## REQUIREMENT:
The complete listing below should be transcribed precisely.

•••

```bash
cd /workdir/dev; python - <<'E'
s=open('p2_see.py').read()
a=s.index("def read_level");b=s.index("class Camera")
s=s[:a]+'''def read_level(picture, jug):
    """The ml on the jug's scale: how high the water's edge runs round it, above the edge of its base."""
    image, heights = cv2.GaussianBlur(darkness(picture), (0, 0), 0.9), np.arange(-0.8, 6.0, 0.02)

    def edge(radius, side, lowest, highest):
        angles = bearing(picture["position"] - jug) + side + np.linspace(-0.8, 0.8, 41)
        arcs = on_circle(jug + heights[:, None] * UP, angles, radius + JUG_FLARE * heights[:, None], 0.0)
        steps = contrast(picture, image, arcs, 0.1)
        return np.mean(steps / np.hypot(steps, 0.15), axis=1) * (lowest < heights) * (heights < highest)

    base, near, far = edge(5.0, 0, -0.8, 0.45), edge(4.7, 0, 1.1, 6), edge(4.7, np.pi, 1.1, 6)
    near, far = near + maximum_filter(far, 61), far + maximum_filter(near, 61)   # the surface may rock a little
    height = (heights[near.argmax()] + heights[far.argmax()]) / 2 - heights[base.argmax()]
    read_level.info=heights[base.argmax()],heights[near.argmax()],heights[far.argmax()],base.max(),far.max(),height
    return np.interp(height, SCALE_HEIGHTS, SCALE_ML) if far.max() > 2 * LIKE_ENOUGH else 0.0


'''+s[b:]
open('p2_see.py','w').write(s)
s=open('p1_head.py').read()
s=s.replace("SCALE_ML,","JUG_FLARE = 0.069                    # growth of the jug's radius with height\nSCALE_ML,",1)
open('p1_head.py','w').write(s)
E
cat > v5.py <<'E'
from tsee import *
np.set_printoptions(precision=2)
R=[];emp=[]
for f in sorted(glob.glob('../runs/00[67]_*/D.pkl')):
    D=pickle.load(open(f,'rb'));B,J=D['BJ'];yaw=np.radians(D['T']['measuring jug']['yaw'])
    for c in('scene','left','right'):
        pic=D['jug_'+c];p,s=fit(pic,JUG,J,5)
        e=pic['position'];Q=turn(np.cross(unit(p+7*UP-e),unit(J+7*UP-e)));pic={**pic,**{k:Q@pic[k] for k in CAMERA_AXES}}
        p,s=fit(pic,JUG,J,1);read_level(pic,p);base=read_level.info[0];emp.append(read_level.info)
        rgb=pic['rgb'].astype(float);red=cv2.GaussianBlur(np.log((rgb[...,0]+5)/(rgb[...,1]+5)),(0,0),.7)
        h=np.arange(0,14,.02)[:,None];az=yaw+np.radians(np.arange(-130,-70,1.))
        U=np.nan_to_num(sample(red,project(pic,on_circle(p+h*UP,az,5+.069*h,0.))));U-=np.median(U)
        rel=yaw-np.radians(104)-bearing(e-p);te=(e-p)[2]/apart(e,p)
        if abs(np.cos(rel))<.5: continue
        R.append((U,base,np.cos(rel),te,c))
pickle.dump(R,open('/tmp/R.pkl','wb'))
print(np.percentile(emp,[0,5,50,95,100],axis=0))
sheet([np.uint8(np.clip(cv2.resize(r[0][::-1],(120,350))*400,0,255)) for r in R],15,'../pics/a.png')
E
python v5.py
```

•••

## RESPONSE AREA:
```bash
cd /workdir/dev; python - <<'E'
s=open('p2_see.py').read()
a=s.index("def read_level");b=s.index("class Camera")
s=s[:a]+'''def read_level(picture, jug):
    """The ml on the jug's scale: how high the water's edge runs round it, above the edge of its base."""
    image, heights = cv2.GaussianBlur(darkness(picture), (0, 0), 0.9), np.arange(-0.8, 6.0, 0.02)

    def edge(radius, side, lowest, highest):
        angles = bearing(picture["position"] - jug) + side + np.linspace(-0.8, 0.8, 41)
        arcs = on_circle(jug + heights[:, None] * UP, angles, radius + JUG_FLARE * heights[:, None], 0.0)
        steps = contrast(picture, image, arcs, 0.1)
        return np.mean(steps / np.hypot(steps, 0.15), axis=1) * (lowest < heights) * (heights < highest)

    base, near, far = edge(5.0, 0, -0.8, 0.45), edge(4.7, 0, 1.1, 6), edge(4.7, np.pi, 1.1, 6)
    near, far = near + maximum_filter(far, 61), far + maximum_filter(near, 61)   # the surface may rock a little
    height = (heights[near.argmax()] + heights[far.argmax()]) / 2 - heights[base.argmax()]
    read_level.info=heights[base.argmax()],heights[near.argmax()],heights[far.argmax()],base.max(),far.max(),height
    return np.interp(height, SCALE_HEIGHTS, SCALE_ML) if far.max() > 2 * LIKE_ENOUGH else 0.0


'''+s[b:]
open('p2_see.py','w').write(s)
s=open('p1_head.py').read()
s=s.replace("SCALE_ML,","JUG_FLARE = 0.069                    # growth of the jug's radius with height\nSCALE_ML,",1)
open('p1_head.py','w').write(s)
E
cat > v5.py <<'E'
from tsee import *
np.set_printoptions(precision=2)
R=[];emp=[]
for f in sorted(glob.glob('../runs/00[67]_*/D.pkl')):
    D=pickle.load(open(f,'rb'));B,J=D['BJ'];yaw=np.radians(D['T']['measuring jug']['yaw'])
    for c in('scene','left','right'):
        pic=D['jug_'+c];p,s=fit(pic,JUG,J,5)
        e=pic['position'];Q=turn(np.cross(unit(p+7*UP-e),unit(J+7*UP-e)));pic={**pic,**{k:Q@pic[k] for k in CAMERA_AXES}}
        p,s=fit(pic,JUG,J,1);read_level(pic,p);base=read_level.info[0];emp.append(read_level.info)
        rgb=pic['rgb'].astype(float);red=cv2.GaussianBlur(np.log((rgb[...,0]+5)/(rgb[...,1]+5)),(0,0),.7)
        h=np.arange(0,14,.02)[:,None];az=yaw+np.radians(np.arange(-130,-70,1.))
        U=np.nan_to_num(sample(red,project(pic,on_circle(p+h*UP,az,5+.069*h,0.))));U-=np.median(U)
        rel=yaw-np.radians(104)-bearing(e-p);te=(e-p)[2]/apart(e,p)
        if abs(np.cos(rel))<.5: continue
        R.append((U,base,np.cos(rel),te,c))
pickle.dump(R,open('/tmp/R.pkl','wb'))
print(np.percentile(emp,[0,5,50,95,100],axis=0))
sheet([np.uint8(np.clip(cv2.resize(r[0][::-1],(120,350))*400,0,255)) for r in R],15,'../pics/a.png')
E
python v5.py
```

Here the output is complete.